Já um certo neo-gnosticismo, por outro lado, apresenta uma salvação meramente interior, fechada no subjetivismo. Essa, consiste no elevar-se “com o intelecto para além da carne de Jesus rumo aos mistérios da divindade desconhecida”. O texto reafirma que, a salvação consiste na nossa união com Cristo, que, com a sua Encarnação, vida, morte e ressurreição, gerou uma nova ordem de relações com o Pai e entre os homens.

A tentação do gnosticismo – recordava o Papa Francisco em Florença – “leva a confiar no raciocínio lógico e claro, o qual porém perde a ternura da carne do irmão. O fascínio da gnosticismo é o de “uma fé fechada no subjetivismo, onde interessa unicamente uma determinada experiência ou uma série de raciocínios e conhecimentos em que se acredita e podem confortar e iluminar, mas onde o objeto em definitivo permanece fechado na iminência da sua própria razão ou dos seus sentimentos”.

O gnosticismo não pode transcender. A diferença entre a transcendência cristã e qualquer forma de espiritualismo agnóstico está no mistério da encarnação. Não colocar em prática, não levar a Palavra à realidade, significa construir sobre a areia, permanecer na pura ideia e degenerar em intimismos que não dão frutos, que tornam estéreis o seu dinamismo”.

O terceiro ponto destaca o desejo humano de salvação.

Toda a pessoa, à sua maneira, procura a felicidade e tenta alcançá-la recorrendo aos meios disponíveis. Com frequência, tal desejo coincide com a esperança da saúde física, às vezes assume a forma de ansiedade por um maior bem-estar económico, mais difusamente expressa-se através da necessidade de uma paz interior e de uma convivência pacífica com o próximo.

A salvação plena da pessoa – evidencia o texto -, não consiste nas coisas que o homem poderia obter por si mesmo, como o ter ou o bem-estar material, a ciência ou a técnica, o poder ou a influência sobre os outros, a boa fama ou a auto-realização. “A última vocação de todos os homens é realmente uma só, a divina”.

O quarto ponto: Cristo, Salvador e Salvação

Segundo o Evangelho, - sublinha o documento -, a salvação para todos os povos começa com o acolhimento de Jesus: “Hoje veio a salvação a esta casa” (Lc 19,9). A Boa Nova da salvação tem um nome e um rosto: Jesus Cristo, Filho de Deus Salvador. “No início do ser cristão, não há uma decisão ética ou uma grande ideia, mas o encontro com um acontecimento, com uma Pessoa que dá à vida um novo horizonte e, desta forma, o rumo decisivo”.

Para responder, quer seja ao reducionismo individualista da tendência pelagiana, quer seja ao reducionismo neo-gnóstico que promete uma libertação interior, é necessário recordar o modo como Jesus é Salvador. Ele não se limitou a mostrar-nos o caminho para encontrar Deus, isto é, um caminho que poderemos percorrer por nós mesmos, obedecendo às suas palavras e imitando o seu exemplo.
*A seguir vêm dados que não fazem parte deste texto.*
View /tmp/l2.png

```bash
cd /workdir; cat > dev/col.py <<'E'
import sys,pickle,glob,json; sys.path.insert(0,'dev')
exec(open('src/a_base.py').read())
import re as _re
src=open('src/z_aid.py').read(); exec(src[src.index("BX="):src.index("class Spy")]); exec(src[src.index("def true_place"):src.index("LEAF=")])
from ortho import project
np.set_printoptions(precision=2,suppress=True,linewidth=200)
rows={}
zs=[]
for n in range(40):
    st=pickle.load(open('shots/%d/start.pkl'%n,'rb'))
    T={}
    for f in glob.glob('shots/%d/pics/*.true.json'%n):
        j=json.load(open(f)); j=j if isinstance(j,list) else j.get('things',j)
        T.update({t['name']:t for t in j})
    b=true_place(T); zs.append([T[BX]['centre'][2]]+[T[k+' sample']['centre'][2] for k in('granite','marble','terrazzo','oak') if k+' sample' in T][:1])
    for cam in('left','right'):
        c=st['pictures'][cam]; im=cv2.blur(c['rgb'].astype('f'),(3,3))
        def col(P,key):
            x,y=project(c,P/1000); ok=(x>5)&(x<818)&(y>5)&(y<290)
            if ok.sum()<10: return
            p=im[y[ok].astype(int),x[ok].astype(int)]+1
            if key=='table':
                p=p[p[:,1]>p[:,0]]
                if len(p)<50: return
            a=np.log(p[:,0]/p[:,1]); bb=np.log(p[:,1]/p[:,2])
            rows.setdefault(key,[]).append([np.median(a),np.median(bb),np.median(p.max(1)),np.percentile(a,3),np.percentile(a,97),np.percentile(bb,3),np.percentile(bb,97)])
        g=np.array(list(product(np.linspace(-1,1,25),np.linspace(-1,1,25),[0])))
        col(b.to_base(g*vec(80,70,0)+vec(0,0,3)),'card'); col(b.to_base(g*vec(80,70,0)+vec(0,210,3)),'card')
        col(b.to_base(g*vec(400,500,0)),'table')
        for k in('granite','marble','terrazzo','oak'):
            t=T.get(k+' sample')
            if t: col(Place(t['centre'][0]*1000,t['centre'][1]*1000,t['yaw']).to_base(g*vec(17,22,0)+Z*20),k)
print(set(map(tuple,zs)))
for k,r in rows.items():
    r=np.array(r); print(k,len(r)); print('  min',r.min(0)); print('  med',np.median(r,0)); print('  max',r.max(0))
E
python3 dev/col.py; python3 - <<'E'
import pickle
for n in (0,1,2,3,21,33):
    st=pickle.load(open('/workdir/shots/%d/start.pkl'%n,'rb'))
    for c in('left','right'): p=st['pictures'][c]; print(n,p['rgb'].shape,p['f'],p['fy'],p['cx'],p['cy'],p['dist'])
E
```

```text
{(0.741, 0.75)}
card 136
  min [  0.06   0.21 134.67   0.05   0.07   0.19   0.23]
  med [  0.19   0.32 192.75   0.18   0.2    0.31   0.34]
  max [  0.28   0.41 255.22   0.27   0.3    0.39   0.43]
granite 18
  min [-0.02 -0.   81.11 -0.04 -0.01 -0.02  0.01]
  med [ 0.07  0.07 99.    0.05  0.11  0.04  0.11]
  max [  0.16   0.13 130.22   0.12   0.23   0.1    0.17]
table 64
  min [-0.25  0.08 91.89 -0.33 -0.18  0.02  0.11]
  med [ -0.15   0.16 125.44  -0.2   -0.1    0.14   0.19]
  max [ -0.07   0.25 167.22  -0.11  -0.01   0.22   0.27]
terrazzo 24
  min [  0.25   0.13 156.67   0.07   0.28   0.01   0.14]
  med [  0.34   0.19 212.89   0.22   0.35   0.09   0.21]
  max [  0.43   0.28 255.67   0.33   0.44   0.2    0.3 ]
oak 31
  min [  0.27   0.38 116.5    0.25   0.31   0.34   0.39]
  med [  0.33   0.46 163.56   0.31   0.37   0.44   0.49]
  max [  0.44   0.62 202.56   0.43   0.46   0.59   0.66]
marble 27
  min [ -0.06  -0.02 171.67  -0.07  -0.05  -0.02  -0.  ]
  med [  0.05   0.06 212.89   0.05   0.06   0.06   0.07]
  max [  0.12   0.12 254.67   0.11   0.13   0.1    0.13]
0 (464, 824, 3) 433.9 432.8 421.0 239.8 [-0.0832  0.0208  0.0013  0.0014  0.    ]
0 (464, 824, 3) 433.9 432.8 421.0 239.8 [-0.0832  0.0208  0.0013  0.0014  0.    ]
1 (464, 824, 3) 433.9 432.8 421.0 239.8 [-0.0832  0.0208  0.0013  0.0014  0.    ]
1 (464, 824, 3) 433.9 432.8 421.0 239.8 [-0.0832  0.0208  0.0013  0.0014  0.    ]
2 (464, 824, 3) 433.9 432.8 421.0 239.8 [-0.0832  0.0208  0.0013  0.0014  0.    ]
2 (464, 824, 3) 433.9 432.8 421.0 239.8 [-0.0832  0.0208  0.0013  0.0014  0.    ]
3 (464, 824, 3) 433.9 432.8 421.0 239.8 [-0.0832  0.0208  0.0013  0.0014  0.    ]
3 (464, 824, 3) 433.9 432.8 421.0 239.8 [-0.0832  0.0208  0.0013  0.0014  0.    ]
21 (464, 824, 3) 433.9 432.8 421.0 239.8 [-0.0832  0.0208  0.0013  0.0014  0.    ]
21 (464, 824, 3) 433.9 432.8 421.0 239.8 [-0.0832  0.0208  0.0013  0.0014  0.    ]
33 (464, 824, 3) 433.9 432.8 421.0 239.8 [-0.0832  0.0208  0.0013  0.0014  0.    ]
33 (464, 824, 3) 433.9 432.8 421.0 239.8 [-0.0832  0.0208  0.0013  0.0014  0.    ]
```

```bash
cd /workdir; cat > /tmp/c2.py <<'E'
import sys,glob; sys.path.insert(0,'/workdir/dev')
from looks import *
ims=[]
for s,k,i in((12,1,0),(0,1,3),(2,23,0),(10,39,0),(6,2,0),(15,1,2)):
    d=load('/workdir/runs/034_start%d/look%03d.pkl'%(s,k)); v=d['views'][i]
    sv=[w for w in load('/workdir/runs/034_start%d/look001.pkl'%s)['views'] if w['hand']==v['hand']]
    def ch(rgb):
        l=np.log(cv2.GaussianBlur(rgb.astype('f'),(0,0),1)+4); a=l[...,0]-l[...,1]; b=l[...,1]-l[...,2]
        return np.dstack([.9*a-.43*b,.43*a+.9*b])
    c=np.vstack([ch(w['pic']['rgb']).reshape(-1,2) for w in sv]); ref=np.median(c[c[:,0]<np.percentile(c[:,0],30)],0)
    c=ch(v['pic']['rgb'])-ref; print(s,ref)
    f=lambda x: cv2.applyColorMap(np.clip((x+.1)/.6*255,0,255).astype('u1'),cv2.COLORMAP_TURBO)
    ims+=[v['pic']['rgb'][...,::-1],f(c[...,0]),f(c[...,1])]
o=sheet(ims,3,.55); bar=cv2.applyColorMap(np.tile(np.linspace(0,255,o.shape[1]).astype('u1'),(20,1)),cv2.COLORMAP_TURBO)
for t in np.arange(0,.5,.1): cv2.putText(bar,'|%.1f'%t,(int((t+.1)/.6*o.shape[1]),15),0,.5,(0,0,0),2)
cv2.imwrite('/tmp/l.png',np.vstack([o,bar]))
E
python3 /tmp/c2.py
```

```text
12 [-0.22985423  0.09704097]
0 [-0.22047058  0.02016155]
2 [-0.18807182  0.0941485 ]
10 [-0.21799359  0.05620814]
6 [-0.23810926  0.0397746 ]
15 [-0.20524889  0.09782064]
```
Cristo, todavia, para abri-nos a porta da libertação, tornou-se Ele mesmo o caminho: “Eu sou o caminho” (Jo 14,6).

Quinto ponto: A salvação na Igreja, corpo de Cristo

O documento deixa claro que “o lugar onde recebemos a salvação trazida por Jesus é a Igreja”. A Igreja é uma comunidade visível: nela tocamos a carne de Jesus, de maneira singular nos irmãos mais pobres e sofredores. Evidencia ainda que a participação, na Igreja, à nova ordem de relações inauguradas por Jesus realiza-se por meio dos sacramentos, entre eles, o Batismo que é a porta, e a Eucaristia que é fonte e culmine.

Já na conclusão da Carta sublinha-se que a consciência da vida plena, na qual Jesus Salvador nos introduz, impulsiona os cristãos à missão de proclamar a todos os homens a alegria e a luz do Evangelho. Fala-se da necessidade de se estabelecer um diálogo sincero e construtivo com os crentes doutras religiões e que a salvação integral, da alma e do corpo, é o destino final ao qual Deus chama todos os homens.